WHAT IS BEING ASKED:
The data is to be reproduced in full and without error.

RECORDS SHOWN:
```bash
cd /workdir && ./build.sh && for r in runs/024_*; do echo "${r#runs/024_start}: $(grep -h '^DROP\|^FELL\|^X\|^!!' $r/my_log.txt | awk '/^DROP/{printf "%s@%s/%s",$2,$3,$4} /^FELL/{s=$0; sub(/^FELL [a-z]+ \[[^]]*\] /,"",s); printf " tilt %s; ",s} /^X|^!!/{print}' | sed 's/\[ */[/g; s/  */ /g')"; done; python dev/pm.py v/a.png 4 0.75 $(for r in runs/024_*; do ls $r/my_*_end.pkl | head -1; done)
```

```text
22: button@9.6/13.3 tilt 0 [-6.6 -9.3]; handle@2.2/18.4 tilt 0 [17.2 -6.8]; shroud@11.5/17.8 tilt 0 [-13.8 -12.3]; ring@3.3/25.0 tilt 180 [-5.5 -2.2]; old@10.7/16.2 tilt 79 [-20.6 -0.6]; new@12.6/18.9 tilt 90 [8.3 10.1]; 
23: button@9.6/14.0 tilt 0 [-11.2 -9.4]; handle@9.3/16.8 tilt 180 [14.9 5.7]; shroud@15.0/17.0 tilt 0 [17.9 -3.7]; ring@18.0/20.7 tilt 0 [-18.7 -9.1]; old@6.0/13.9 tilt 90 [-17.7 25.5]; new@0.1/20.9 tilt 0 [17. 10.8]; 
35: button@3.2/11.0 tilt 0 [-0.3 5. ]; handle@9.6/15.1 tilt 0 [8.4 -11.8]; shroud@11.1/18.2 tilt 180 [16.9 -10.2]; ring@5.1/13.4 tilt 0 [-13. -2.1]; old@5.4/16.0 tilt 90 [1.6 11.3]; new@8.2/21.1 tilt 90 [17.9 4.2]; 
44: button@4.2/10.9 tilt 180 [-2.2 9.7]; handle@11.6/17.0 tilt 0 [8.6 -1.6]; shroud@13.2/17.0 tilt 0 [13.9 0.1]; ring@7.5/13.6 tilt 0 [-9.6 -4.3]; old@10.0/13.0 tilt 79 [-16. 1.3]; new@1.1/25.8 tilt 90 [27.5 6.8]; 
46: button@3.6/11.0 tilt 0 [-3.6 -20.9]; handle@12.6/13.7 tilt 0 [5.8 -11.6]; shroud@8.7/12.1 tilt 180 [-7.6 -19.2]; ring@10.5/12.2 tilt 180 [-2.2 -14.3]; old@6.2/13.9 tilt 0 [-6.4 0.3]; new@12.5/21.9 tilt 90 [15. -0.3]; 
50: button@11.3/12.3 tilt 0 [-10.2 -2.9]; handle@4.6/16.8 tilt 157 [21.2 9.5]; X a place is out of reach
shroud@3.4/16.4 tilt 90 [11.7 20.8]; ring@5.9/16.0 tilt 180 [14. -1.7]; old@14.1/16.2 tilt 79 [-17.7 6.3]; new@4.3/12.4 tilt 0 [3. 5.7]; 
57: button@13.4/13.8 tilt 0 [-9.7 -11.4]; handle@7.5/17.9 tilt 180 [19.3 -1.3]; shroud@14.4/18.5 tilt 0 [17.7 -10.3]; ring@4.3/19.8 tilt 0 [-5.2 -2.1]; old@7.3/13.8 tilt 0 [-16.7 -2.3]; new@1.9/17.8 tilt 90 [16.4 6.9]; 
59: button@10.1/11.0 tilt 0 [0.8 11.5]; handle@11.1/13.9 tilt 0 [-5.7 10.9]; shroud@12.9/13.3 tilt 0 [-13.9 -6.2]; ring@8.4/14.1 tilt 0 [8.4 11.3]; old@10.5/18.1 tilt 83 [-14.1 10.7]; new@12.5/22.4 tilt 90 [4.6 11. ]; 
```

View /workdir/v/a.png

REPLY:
```bash
cd /workdir && ./build.sh && for r in runs/024_*; do echo "${r#runs/024_start}: $(grep -h '^DROP\|^FELL\|^X\|^!!' $r/my_log.txt | awk '/^DROP/{printf "%s@%s/%s",$2,$3,$4} /^FELL/{s=$0; sub(/^FELL [a-z]+ \[[^]]*\] /,"",s); printf " tilt %s; ",s} /^X|^!!/{print}' | sed 's/\[ */[/g; s/  */ /g')"; done; python dev/pm.py v/a.png 4 0.75 $(for r in runs/024_*; do ls $r/my_*_end.pkl | head -1; done)
```

```text
22: button@9.6/13.3 tilt 0 [-6.6 -9.3]; handle@2.2/18.4 tilt 0 [17.2 -6.8]; shroud@11.5/17.8 tilt 0 [-13.8 -12.3]; ring@3.3/25.0 tilt 180 [-5.5 -2.2]; old@10.7/16.2 tilt 79 [-20.6 -0.6]; new@12.6/18.9 tilt 90 [8.3 10.1]; 
23: button@9.6/14.0 tilt 0 [-11.2 -9.4]; handle@9.3/16.8 tilt 180 [14.9 5.7]; shroud@15.0/17.0 tilt 0 [17.9 -3.7]; ring@18.0/20.7 tilt 0 [-18.7 -9.1]; old@6.0/13.9 tilt 90 [-17.7 25.5]; new@0.1/20.9 tilt 0 [17. 10.8]; 
35: button@3.2/11.0 tilt 0 [-0.3 5. ]; handle@9.6/15.1 tilt 0 [8.4 -11.8]; shroud@11.1/18.2 tilt 180 [16.9 -10.2]; ring@5.1/13.4 tilt 0 [-13. -2.1]; old@5.4/16.0 tilt 90 [1.6 11.3]; new@8.2/21.1 tilt 90 [17.9 4.2]; 
44: button@4.2/10.9 tilt 180 [-2.2 9.7]; handle@11.6/17.0 tilt 0 [8.6 -1.6]; shroud@13.2/17.0 tilt 0 [13.9 0.1]; ring@7.5/13.6 tilt 0 [-9.6 -4.3]; old@10.0/13.0 tilt 79 [-16. 1.3]; new@1.1/25.8 tilt 90 [27.5 6.8]; 
46: button@3.6/11.0 tilt 0 [-3.6 -20.9]; handle@12.6/13.7 tilt 0 [5.8 -11.6]; shroud@8.7/12.1 tilt 180 [-7.6 -19.2]; ring@10.5/12.2 tilt 180 [-2.2 -14.3]; old@6.2/13.9 tilt 0 [-6.4 0.3]; new@12.5/21.9 tilt 90 [15. -0.3]; 
50: button@11.3/12.3 tilt 0 [-10.2 -2.9]; handle@4.6/16.8 tilt 157 [21.2 9.5]; X a place is out of reach
shroud@3.4/16.4 tilt 90 [11.7 20.8]; ring@5.9/16.0 tilt 180 [14. -1.7]; old@14.1/16.2 tilt 79 [-17.7 6.3]; new@4.3/12.4 tilt 0 [3. 5.7]; 
57: button@13.4/13.8 tilt 0 [-9.7 -11.4]; handle@7.5/17.9 tilt 180 [19.3 -1.3]; shroud@14.4/18.5 tilt 0 [17.7 -10.3]; ring@4.3/19.8 tilt 0 [-5.2 -2.1]; old@7.3/13.8 tilt 0 [-16.7 -2.3]; new@1.9/17.8 tilt 90 [16.4 6.9]; 
59: button@10.1/11.0 tilt 0 [0.8 11.5]; handle@11.1/13.9 tilt 0 [-5.7 10.9]; shroud@12.9/13.3 tilt 0 [-13.9 -6.2]; ring@8.4/14.1 tilt 0 [8.4 11.3]; old@10.5/18.1 tilt 83 [-14.1 10.7]; new@12.5/22.4 tilt 90 [4.6 11. ]; 
```

View /workdir/v/a.png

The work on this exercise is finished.